R. Xu: Financial Interests, Personal, Invited Speaker: BMS, MSD; Financial Interests, Personal, Advisory Board: Henrui, BeiGene, Astellas, Merck, Junshi. H. Teng: Financial Interests, Personal, Advisory Role: MSD Taiwan; Financial Interests, Personal, Speaker’s Bureau: MSD Taiwan. A. Takashima: Financial Interests, Institutional, Research Funding: MSD. T. Yang: Financial Interests, Institutional, Research Funding: MSD. T.W. Kim: Financial Interests, Institutional, Research Grant: Genentech; Financial Interests, Institutional, Research Funding: Merck.
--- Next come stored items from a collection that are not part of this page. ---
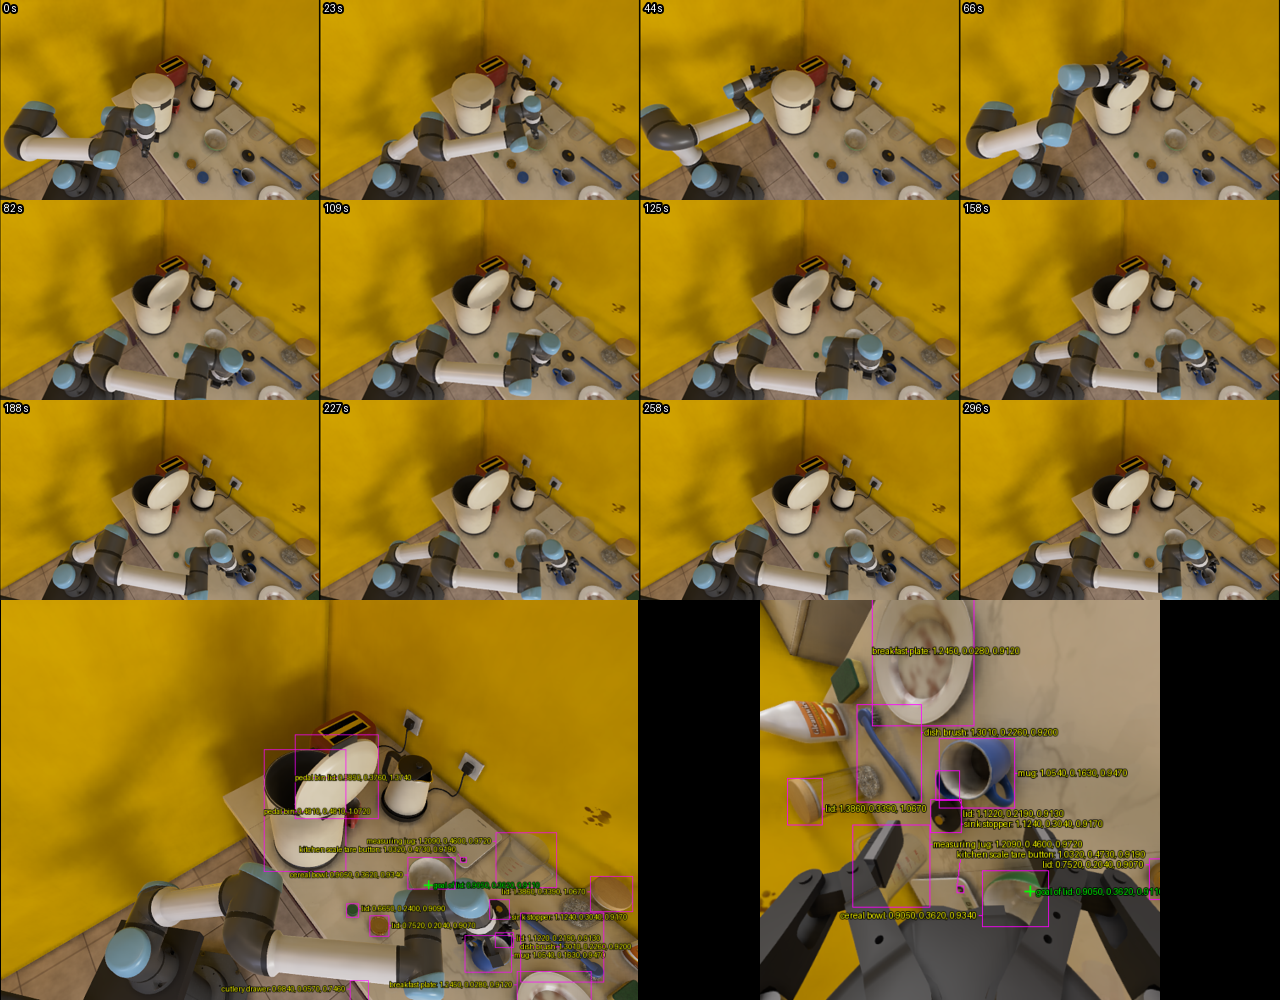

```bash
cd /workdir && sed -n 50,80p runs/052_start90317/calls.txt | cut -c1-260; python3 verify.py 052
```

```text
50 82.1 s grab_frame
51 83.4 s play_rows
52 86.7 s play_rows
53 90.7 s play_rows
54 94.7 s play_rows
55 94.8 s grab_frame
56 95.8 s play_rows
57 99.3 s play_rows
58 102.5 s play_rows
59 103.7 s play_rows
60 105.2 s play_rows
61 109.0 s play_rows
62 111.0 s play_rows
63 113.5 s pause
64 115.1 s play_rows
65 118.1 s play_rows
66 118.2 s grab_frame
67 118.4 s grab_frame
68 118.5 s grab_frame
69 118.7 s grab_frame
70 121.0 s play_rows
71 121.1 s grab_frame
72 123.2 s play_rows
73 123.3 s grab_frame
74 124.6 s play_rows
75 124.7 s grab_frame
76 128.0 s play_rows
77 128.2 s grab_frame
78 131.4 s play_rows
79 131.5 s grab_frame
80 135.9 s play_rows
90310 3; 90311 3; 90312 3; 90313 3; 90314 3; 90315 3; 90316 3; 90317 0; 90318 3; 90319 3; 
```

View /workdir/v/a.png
T. Kim: Financial Interests, Personal, Ownership Interest: IMBdx; Financial Interests, Institutional, Research Funding: MSD. J.O. Park: Financial Interests, Personal, Advisory Board: MedPacto, BMS (Celgene), Servier, MediRama, Adicet Bio, AstraZeneca, Merck Sereno, ImmuneOncia, Merck; Financial Interests, Personal, Other, Travel support for a poster presentation at ASCO GI 2023: Minneamrita Therapeutics LLC; Financial Interests, Personal, Research Grant, Clinical research grant: MedPacto, Servier, BMS (Celgene); Financial Interests, Personal, Research Grant: Eutilex, ABL Bio. S. Lee: Financial Interests, Institutional, Research Funding: MSD. K. Yeh: Financial Interests, Personal, Advisory Board: Daiichi Sankyo, PhytoHealth, Novartis, Ono, Merck, AstraZeneca; Non-Financial Interests, Personal, Member: American Society of Clinical Oncology, American Association for Cancer Research. T. Yoshino: Financial Interests, Personal, Invited Speaker: Chugai Pharmaceutical Co., Ltd., Merck Biopharma Co., Ltd., Bayer Yakuhin, Ltd., Ono Pharmaceutical Co., Ltd., MSD K.K., Takeda Pharmaceutical Co., Ltd.; Financial Interests, Personal, Other, Consultancy: Sumitomo Corp.; Financial Interests, Institutional, Research Grant: Ono Pharmaceutical Co., Ltd, Sanofi K.K., MSD K.K., Taiho Pharmaceutical Co., Ltd., Molecular Health GmbH, Amgen K.K., Pfizer Japan Inc., Genomedia Inc., Sysmex Corp., Daiichi Sankyo Co., Ltd., Chugai Pharmaceutical Co., Ltd., Nippon Boehringer Ingelheim Co., Ltd., Eisai Co., Ltd., Roche Diagnostics K.K., FALCO Biosystems Ltd. R. Fu, R. Jain, D.E. Adelberg: Financial Interests, Personal, Full or part-time Employment: Merck. A. Kawazoe: Financial Interests, Personal, Advisory Board: Zymeworks, Merck & Co.; Financial Interests, Personal, Invited Speaker: Taiho, Daiichi Sankyo, Eli Lilly, Bristol Myers Squibb, Ono, All other authors have declared no conflicts of interest.